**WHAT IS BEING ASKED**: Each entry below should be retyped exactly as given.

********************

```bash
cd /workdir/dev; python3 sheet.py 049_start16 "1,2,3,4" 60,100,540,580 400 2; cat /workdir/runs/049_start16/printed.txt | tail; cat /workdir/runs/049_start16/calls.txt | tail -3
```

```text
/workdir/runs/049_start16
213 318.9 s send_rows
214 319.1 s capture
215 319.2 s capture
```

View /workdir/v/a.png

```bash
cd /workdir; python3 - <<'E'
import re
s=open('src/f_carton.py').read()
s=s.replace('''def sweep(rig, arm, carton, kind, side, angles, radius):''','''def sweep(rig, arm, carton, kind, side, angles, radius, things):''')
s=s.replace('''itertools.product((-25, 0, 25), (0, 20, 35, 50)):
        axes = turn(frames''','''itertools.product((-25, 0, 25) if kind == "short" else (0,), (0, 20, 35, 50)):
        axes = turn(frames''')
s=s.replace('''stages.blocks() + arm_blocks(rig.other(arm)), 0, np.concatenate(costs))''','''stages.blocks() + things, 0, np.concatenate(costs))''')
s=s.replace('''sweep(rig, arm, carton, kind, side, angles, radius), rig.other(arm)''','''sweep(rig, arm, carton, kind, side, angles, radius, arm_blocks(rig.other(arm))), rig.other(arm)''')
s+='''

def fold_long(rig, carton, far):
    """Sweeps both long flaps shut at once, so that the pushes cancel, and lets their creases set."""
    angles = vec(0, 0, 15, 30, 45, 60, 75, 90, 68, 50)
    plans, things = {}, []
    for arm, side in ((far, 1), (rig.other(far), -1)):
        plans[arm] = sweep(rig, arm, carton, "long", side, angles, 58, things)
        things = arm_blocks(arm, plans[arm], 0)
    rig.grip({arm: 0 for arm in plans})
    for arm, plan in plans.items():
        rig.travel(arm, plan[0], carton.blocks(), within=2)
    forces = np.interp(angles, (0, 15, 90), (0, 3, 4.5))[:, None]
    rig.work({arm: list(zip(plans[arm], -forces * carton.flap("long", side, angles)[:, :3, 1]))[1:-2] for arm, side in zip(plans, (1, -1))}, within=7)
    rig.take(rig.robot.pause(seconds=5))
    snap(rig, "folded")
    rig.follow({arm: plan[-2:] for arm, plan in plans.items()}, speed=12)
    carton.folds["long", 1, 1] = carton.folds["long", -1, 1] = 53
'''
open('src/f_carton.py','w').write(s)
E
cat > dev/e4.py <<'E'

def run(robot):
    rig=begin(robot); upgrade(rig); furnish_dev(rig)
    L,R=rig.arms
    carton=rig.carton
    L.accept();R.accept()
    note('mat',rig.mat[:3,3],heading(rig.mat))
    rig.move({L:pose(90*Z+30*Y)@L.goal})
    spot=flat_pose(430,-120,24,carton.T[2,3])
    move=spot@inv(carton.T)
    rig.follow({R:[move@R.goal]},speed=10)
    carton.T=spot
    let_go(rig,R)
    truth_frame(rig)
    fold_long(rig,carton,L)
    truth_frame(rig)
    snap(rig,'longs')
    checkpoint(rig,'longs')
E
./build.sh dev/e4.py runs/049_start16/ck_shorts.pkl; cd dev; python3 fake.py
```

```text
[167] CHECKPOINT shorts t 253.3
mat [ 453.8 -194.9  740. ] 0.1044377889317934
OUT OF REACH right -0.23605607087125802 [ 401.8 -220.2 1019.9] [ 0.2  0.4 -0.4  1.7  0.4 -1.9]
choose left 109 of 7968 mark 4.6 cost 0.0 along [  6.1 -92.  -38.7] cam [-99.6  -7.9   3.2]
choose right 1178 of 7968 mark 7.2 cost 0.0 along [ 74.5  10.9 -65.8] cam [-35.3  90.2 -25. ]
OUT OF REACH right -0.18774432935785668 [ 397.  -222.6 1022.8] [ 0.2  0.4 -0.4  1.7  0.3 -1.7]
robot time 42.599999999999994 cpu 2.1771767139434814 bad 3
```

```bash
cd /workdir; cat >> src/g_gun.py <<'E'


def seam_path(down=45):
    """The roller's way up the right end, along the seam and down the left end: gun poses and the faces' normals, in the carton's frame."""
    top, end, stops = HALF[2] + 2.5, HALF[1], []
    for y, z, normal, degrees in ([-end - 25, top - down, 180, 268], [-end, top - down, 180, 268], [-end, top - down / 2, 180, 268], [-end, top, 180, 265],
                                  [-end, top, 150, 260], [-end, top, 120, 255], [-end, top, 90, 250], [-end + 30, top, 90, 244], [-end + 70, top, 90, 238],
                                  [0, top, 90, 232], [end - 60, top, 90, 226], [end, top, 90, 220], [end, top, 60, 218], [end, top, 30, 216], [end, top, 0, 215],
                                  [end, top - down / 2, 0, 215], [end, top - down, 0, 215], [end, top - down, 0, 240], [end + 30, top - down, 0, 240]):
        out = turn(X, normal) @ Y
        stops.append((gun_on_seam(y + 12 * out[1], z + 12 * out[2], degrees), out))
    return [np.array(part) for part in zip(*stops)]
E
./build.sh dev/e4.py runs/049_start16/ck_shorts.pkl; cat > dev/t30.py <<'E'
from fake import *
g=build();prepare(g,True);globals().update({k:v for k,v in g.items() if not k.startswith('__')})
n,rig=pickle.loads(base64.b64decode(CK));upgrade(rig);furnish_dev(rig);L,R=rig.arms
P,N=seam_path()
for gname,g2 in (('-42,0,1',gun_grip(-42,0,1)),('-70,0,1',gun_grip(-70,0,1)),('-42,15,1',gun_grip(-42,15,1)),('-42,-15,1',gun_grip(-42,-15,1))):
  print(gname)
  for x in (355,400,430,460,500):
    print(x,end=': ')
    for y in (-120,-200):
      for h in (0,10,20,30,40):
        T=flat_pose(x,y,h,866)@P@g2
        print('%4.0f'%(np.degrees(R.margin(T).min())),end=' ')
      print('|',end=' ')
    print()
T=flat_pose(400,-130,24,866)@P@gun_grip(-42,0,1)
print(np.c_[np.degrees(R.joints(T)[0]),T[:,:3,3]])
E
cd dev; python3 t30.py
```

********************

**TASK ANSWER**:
```bash
cd /workdir/dev; python3 sheet.py 049_start16 "1,2,3,4" 60,100,540,580 400 2; cat /workdir/runs/049_start16/printed.txt | tail; cat /workdir/runs/049_start16/calls.txt | tail -3
```

```text
/workdir/runs/049_start16
213 318.9 s send_rows
214 319.1 s capture
215 319.2 s capture
```

View /workdir/v/a.png

```bash
cd /workdir; python3 - <<'E'
import re
s=open('src/f_carton.py').read()
s=s.replace('''def sweep(rig, arm, carton, kind, side, angles, radius):''','''def sweep(rig, arm, carton, kind, side, angles, radius, things):''')
s=s.replace('''itertools.product((-25, 0, 25), (0, 20, 35, 50)):
        axes = turn(frames''','''itertools.product((-25, 0, 25) if kind == "short" else (0,), (0, 20, 35, 50)):
        axes = turn(frames''')
s=s.replace('''stages.blocks() + arm_blocks(rig.other(arm)), 0, np.concatenate(costs))''','''stages.blocks() + things, 0, np.concatenate(costs))''')
s=s.replace('''sweep(rig, arm, carton, kind, side, angles, radius), rig.other(arm)''','''sweep(rig, arm, carton, kind, side, angles, radius, arm_blocks(rig.other(arm))), rig.other(arm)''')
s+='''

def fold_long(rig, carton, far):
    """Sweeps both long flaps shut at once, so that the pushes cancel, and lets their creases set."""
    angles = vec(0, 0, 15, 30, 45, 60, 75, 90, 68, 50)
    plans, things = {}, []
    for arm, side in ((far, 1), (rig.other(far), -1)):
        plans[arm] = sweep(rig, arm, carton, "long", side, angles, 58, things)
        things = arm_blocks(arm, plans[arm], 0)
    rig.grip({arm: 0 for arm in plans})
    for arm, plan in plans.items():
        rig.travel(arm, plan[0], carton.blocks(), within=2)
    forces = np.interp(angles, (0, 15, 90), (0, 3, 4.5))[:, None]
    rig.work({arm: list(zip(plans[arm], -forces * carton.flap("long", side, angles)[:, :3, 1]))[1:-2] for arm, side in zip(plans, (1, -1))}, within=7)
    rig.take(rig.robot.pause(seconds=5))
    snap(rig, "folded")
    rig.follow({arm: plan[-2:] for arm, plan in plans.items()}, speed=12)
    carton.folds["long", 1, 1] = carton.folds["long", -1, 1] = 53
'''
open('src/f_carton.py','w').write(s)
E
cat > dev/e4.py <<'E'

def run(robot):
    rig=begin(robot); upgrade(rig); furnish_dev(rig)
    L,R=rig.arms
    carton=rig.carton
    L.accept();R.accept()
    note('mat',rig.mat[:3,3],heading(rig.mat))
    rig.move({L:pose(90*Z+30*Y)@L.goal})
    spot=flat_pose(430,-120,24,carton.T[2,3])
    move=spot@inv(carton.T)
    rig.follow({R:[move@R.goal]},speed=10)
    carton.T=spot
    let_go(rig,R)
    truth_frame(rig)
    fold_long(rig,carton,L)
    truth_frame(rig)
    snap(rig,'longs')
    checkpoint(rig,'longs')
E
./build.sh dev/e4.py runs/049_start16/ck_shorts.pkl; cd dev; python3 fake.py
```

```text
[167] CHECKPOINT shorts t 253.3
mat [ 453.8 -194.9  740. ] 0.1044377889317934
OUT OF REACH right -0.23605607087125802 [ 401.8 -220.2 1019.9] [ 0.2  0.4 -0.4  1.7  0.4 -1.9]
choose left 109 of 7968 mark 4.6 cost 0.0 along [  6.1 -92.  -38.7] cam [-99.6  -7.9   3.2]
choose right 1178 of 7968 mark 7.2 cost 0.0 along [ 74.5  10.9 -65.8] cam [-35.3  90.2 -25. ]
OUT OF REACH right -0.18774432935785668 [ 397.  -222.6 1022.8] [ 0.2  0.4 -0.4  1.7  0.3 -1.7]
robot time 42.599999999999994 cpu 2.1771767139434814 bad 3
```

```bash
cd /workdir; cat >> src/g_gun.py <<'E'


def seam_path(down=45):
    """The roller's way up the right end, along the seam and down the left end: gun poses and the faces' normals, in the carton's frame."""
    top, end, stops = HALF[2] + 2.5, HALF[1], []
    for y, z, normal, degrees in ([-end - 25, top - down, 180, 268], [-end, top - down, 180, 268], [-end, top - down / 2, 180, 268], [-end, top, 180, 265],
                                  [-end, top, 150, 260], [-end, top, 120, 255], [-end, top, 90, 250], [-end + 30, top, 90, 244], [-end + 70, top, 90, 238],
                                  [0, top, 90, 232], [end - 60, top, 90, 226], [end, top, 90, 220], [end, top, 60, 218], [end, top, 30, 216], [end, top, 0, 215],
                                  [end, top - down / 2, 0, 215], [end, top - down, 0, 215], [end, top - down, 0, 240], [end + 30, top - down, 0, 240]):
        out = turn(X, normal) @ Y
        stops.append((gun_on_seam(y + 12 * out[1], z + 12 * out[2], degrees), out))
    return [np.array(part) for part in zip(*stops)]
E
./build.sh dev/e4.py runs/049_start16/ck_shorts.pkl; cat > dev/t30.py <<'E'
from fake import *
g=build();prepare(g,True);globals().update({k:v for k,v in g.items() if not k.startswith('__')})
n,rig=pickle.loads(base64.b64decode(CK));upgrade(rig);furnish_dev(rig);L,R=rig.arms
P,N=seam_path()
for gname,g2 in (('-42,0,1',gun_grip(-42,0,1)),('-70,0,1',gun_grip(-70,0,1)),('-42,15,1',gun_grip(-42,15,1)),('-42,-15,1',gun_grip(-42,-15,1))):
  print(gname)
  for x in (355,400,430,460,500):
    print(x,end=': ')
    for y in (-120,-200):
      for h in (0,10,20,30,40):
        T=flat_pose(x,y,h,866)@P@g2
        print('%4.0f'%(np.degrees(R.margin(T).min())),end=' ')
      print('|',end=' ')
    print()
T=flat_pose(400,-130,24,866)@P@gun_grip(-42,0,1)
print(np.c_[np.degrees(R.joints(T)[0]),T[:,:3,3]])
E
cd dev; python3 t30.py
```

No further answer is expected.